• opc.three (11/26/2012)


    You make a lot of good points which is not surprising. I do not agree with many of them but as you correctly stated that's a reserved right of mine, and naturally that's a two way street. I maintain that synonyms and views can be useful tools in abstracting a schema from data consumers. They're just tools though, with properties that may or may not fit specific needs so choose them if they prove to be useful or leave them on the sidelines if they are not. There aren't security concerns with either (that I know of, still leaving that item open if you care to comment) so for me it's strictly a decision about whether their functionality is a good fit for a given requirement.

    Absolutely. They are tremendously useful in environments that you inherit that weren't set up with a proper DAL in the first place.
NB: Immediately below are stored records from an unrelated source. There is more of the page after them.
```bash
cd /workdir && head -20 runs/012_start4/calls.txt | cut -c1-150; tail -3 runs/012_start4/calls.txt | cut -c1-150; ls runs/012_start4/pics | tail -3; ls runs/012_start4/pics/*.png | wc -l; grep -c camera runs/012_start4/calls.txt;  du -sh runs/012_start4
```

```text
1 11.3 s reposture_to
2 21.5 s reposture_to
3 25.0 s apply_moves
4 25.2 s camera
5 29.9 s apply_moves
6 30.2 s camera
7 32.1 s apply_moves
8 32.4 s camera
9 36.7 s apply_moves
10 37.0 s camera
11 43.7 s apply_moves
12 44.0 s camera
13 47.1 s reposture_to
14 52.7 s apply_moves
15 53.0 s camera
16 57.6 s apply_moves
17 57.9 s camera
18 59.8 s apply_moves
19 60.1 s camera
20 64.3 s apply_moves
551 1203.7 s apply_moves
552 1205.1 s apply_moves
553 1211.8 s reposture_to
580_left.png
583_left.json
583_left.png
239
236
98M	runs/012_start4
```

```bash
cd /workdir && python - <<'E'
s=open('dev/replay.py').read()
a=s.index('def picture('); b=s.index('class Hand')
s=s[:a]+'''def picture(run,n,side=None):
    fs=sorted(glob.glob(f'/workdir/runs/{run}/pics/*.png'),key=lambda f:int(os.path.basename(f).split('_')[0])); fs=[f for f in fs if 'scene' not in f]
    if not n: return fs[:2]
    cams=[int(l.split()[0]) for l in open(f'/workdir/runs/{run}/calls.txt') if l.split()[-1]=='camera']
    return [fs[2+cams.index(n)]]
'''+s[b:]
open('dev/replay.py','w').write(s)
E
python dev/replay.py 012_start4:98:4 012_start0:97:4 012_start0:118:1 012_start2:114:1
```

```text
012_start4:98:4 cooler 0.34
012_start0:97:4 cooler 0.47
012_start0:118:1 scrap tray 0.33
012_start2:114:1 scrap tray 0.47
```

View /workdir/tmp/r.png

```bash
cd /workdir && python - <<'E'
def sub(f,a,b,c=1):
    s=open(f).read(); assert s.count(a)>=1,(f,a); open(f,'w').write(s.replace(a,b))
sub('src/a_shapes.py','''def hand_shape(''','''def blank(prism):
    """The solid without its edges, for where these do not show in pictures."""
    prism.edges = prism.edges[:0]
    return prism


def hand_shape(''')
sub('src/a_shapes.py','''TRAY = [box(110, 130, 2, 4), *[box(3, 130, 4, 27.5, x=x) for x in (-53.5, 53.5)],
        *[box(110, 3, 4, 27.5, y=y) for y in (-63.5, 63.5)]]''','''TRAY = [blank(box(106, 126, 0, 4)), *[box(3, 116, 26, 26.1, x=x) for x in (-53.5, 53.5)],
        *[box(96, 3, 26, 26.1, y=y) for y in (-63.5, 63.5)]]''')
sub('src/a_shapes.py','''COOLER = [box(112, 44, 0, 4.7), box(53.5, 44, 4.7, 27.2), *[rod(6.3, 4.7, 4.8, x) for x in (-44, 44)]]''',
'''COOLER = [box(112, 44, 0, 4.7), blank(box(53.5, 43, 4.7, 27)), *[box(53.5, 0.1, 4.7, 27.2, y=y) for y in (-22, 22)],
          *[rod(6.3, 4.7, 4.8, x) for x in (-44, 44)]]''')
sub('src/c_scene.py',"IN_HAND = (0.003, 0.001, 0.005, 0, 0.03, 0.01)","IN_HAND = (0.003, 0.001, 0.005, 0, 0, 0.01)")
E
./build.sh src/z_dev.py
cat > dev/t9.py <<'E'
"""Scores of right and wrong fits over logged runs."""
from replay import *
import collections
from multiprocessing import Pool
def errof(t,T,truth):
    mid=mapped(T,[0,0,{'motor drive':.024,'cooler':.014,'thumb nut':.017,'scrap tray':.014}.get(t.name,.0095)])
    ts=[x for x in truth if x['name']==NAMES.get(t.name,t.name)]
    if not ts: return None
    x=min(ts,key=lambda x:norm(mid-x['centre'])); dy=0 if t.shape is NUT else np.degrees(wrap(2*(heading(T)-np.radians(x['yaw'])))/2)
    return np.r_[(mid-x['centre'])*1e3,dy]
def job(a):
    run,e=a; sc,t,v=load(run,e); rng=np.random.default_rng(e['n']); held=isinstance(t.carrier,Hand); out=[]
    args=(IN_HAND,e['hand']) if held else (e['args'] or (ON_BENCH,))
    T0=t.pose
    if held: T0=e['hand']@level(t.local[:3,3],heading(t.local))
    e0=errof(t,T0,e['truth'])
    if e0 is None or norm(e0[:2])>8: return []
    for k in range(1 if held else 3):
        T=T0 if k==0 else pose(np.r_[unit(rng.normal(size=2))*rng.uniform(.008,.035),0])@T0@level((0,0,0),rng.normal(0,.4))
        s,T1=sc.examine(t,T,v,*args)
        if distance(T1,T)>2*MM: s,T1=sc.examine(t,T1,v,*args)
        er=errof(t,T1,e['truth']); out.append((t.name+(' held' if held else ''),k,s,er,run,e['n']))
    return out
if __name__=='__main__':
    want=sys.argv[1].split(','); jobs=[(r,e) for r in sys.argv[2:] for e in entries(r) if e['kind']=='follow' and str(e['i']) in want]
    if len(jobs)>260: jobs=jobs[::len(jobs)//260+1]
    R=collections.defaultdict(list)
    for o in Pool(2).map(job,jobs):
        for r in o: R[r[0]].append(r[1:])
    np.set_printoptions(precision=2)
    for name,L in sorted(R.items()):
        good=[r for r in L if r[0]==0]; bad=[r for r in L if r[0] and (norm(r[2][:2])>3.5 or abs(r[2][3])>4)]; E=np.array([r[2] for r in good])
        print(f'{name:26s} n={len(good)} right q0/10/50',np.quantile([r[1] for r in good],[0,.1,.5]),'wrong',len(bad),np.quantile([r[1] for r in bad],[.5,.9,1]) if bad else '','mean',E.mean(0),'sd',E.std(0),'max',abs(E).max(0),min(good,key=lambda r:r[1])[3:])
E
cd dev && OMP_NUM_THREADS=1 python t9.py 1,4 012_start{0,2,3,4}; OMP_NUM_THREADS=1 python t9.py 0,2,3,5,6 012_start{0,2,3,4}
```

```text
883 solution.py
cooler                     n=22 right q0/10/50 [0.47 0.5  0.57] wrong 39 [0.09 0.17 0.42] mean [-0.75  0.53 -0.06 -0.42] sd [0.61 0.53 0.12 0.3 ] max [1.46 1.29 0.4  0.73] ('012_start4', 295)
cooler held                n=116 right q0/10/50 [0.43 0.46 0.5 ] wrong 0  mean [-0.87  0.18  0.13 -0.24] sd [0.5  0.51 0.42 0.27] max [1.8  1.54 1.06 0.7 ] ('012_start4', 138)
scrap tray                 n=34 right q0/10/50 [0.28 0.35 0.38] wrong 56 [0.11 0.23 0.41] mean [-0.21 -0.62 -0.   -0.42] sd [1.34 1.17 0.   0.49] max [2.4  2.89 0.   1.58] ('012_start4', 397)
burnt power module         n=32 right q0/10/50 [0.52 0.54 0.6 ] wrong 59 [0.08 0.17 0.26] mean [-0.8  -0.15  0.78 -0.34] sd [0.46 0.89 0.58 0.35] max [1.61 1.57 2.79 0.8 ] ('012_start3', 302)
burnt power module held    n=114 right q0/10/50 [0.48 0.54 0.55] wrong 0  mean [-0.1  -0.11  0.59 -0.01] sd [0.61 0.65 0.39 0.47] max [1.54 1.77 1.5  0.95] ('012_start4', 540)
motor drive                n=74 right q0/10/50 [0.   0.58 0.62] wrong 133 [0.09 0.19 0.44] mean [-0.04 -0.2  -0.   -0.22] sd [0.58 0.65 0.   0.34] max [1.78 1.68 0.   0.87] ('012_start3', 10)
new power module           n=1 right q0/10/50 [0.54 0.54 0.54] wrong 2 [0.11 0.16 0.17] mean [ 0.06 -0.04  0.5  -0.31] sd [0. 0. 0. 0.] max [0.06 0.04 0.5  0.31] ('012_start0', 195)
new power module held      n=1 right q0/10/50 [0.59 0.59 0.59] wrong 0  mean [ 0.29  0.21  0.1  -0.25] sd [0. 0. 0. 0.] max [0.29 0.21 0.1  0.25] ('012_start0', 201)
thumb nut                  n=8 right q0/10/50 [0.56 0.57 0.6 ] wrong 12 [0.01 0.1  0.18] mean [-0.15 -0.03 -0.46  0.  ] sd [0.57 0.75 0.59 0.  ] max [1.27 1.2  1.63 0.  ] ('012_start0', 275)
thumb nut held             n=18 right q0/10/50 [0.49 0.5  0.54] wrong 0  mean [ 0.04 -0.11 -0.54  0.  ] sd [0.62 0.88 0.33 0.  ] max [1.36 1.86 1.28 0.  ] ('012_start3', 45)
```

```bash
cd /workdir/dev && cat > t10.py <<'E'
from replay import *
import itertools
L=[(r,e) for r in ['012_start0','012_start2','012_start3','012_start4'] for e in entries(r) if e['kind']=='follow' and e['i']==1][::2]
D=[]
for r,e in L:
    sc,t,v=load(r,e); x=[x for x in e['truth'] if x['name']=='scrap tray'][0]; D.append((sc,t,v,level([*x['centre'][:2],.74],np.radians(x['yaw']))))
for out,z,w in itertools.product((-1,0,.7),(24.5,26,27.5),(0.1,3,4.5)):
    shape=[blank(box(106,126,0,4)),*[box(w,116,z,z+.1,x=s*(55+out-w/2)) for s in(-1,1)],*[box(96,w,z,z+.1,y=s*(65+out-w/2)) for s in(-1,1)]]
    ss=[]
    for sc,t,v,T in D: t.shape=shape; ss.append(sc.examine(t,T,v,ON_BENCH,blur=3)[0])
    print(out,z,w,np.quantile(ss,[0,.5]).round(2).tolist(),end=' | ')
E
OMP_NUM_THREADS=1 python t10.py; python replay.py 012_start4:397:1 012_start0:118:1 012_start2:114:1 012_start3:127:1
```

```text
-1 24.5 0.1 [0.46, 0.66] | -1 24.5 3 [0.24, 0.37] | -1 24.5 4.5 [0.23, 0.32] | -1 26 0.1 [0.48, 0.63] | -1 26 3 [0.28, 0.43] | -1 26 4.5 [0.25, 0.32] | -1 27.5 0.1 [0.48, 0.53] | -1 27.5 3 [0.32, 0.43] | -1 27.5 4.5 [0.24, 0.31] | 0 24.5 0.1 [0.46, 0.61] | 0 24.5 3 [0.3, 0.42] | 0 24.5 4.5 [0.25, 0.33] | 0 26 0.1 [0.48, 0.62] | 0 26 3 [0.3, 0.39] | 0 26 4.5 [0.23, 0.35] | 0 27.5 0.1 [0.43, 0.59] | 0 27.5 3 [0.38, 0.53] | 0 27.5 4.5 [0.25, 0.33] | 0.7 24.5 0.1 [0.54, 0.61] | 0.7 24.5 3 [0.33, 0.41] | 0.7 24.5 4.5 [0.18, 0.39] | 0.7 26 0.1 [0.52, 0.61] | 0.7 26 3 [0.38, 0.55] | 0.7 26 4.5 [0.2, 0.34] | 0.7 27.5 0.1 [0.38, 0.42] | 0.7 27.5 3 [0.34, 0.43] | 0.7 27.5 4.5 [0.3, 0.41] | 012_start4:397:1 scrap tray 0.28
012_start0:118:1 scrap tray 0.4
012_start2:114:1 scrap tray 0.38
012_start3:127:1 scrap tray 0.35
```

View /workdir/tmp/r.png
At least they allow SOME positive refactoring without breaking legacy code that was designed for direct table access.

    Personally I prefer to drive all data consumers towards using stored procedures for all data access however I am not always successful. Sometimes for political reasons and sometimes for technical reasons. I have dealt with some customers where it simply was not possible, e.g. dealing with an ancient IVR system that was only capable of issuing ad hoc SQL via ODBC. Meanwhile a set of procs does not necessarily constitute a proper DAL for me. There are some things the data tier should not be asked to do that better belong in application code, e.g. certain applications of sorting, string concatenation, pagination, formatting, etc.

    We agree completely on this. Sometimes you get to design a system from the ground up and end up with exactly what you need. Most of the time, you don't.

    Regarding the non-technical aspect of this thread, you lost me in your initial post which included (in my opinion) several disparaging implications making use of the word 'ignorant' multiple times.

    Appologies for that. Wasn't meaning to say you are ignorant. No insult intended, sorry if it was implied.